Ramón baissa les yeux, comme s’il avait été pris en flagrant délit. Mais Armando continua, avec une sincérité qu’il n’avait jamais eue auparavant :
Pardonne-moi. J’ai passé trop de temps sans savoir regarder.
Ramón leva les yeux, surpris. Il ne comprenait pas tout à fait, mais il ouvrit les bras. Et Armando, pour la première fois, se laissa embrasser sans analyser, sans exiger, sans juger.
Et il comprit que le véritable amour ne brille pas toujours comme nous l’imaginons, mais qu’il nous nourrit et nous protège toujours.
Saint Pierre a réfléchi sur le fait que nous sommes les enfants d’un Père qui s’est révélé à nous par le Christ.

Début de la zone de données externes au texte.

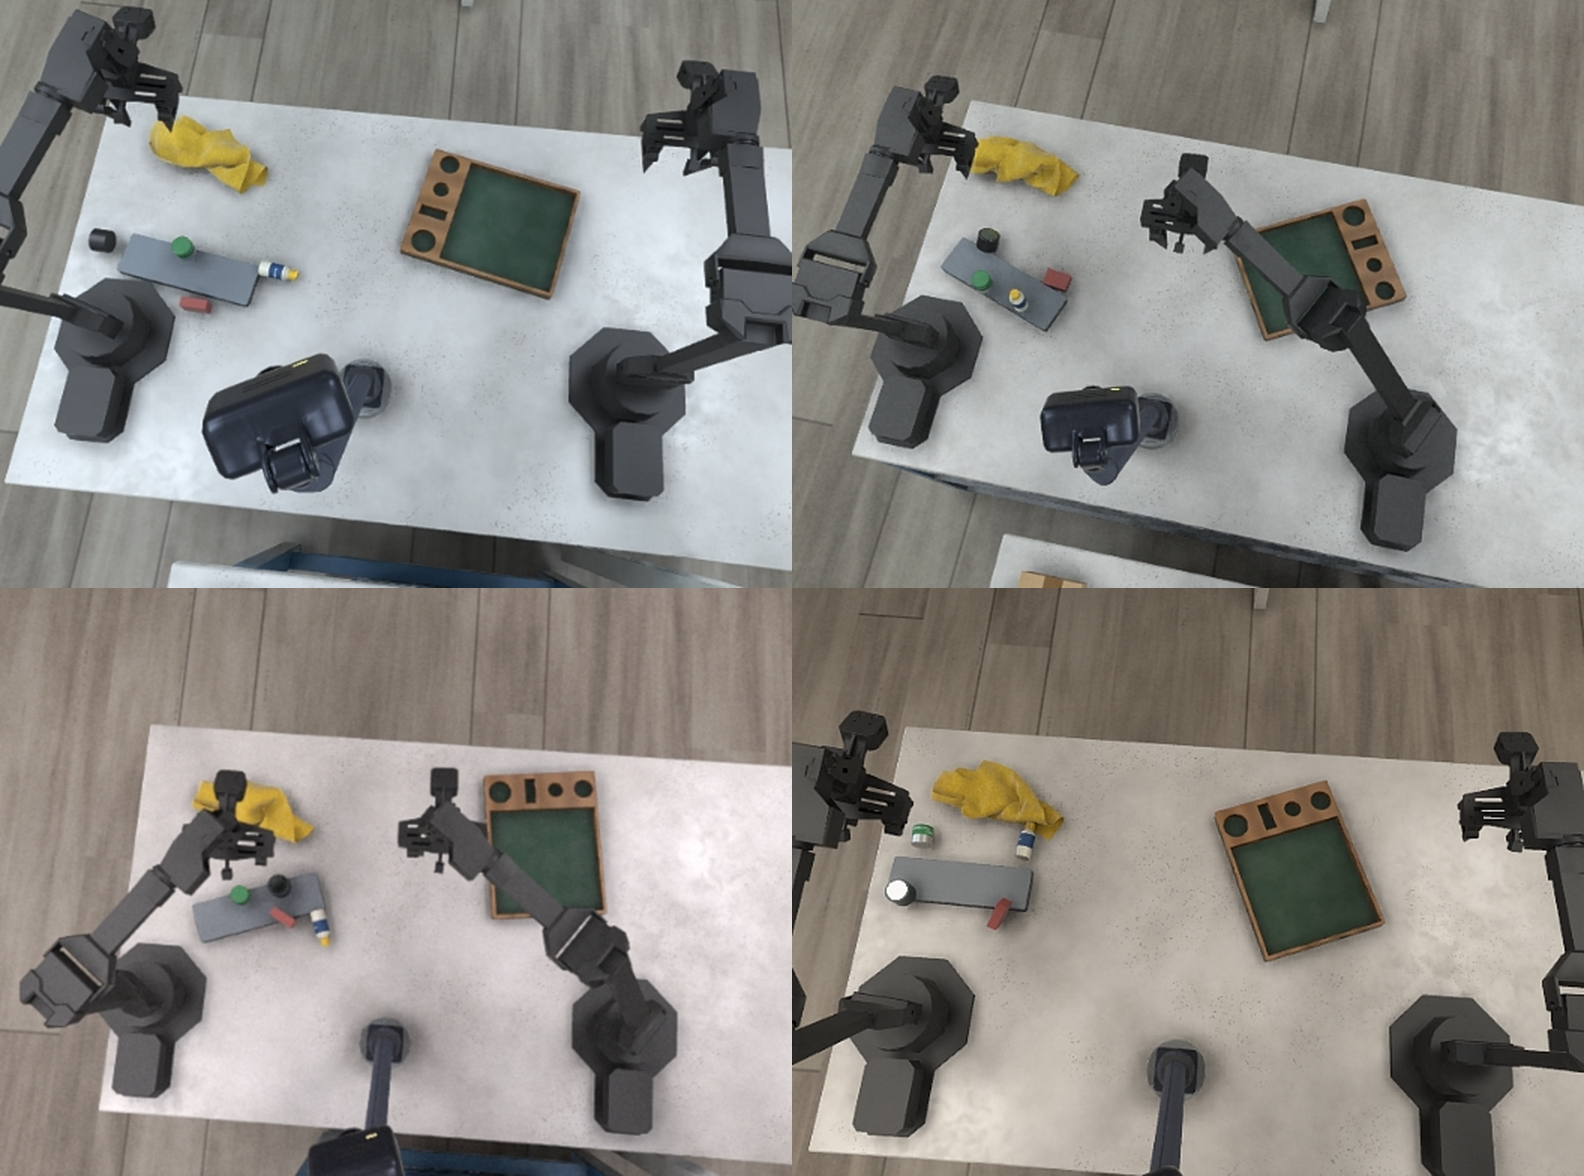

Notons ce qu’il nous invite à prendre en compte dans la deuxième lecture :
► Il s’agit d’un Père qui nous juge selon nos œuvres. Il ne reste pas indifférent, ce que nous faisons ne lui est pas égal, mais il attend de nous une vie féconde, aussi difficile que cela puisse parfois paraître. C’est là la conscience filiale, le souvenir permanent de qui je suis, ce qui, également en permanence, change ma conduite.
► Il nous exhorte à nous comporter « avec crainte ». Cette crainte est celle qu’éprouve une personne sensée face à la possibilité de perdre une occasion de faire quelque chose d’important, de s’unir à une personne aimée. Paul rappelle que notre manière vaine de vivre, notre conduite inutile, est « héritée de nos pères », ce qui invite à réfléchir à la réalité et aux conséquences du péché originel, qui vont bien au-delà de l’histoire d’un serpent et d’une pomme.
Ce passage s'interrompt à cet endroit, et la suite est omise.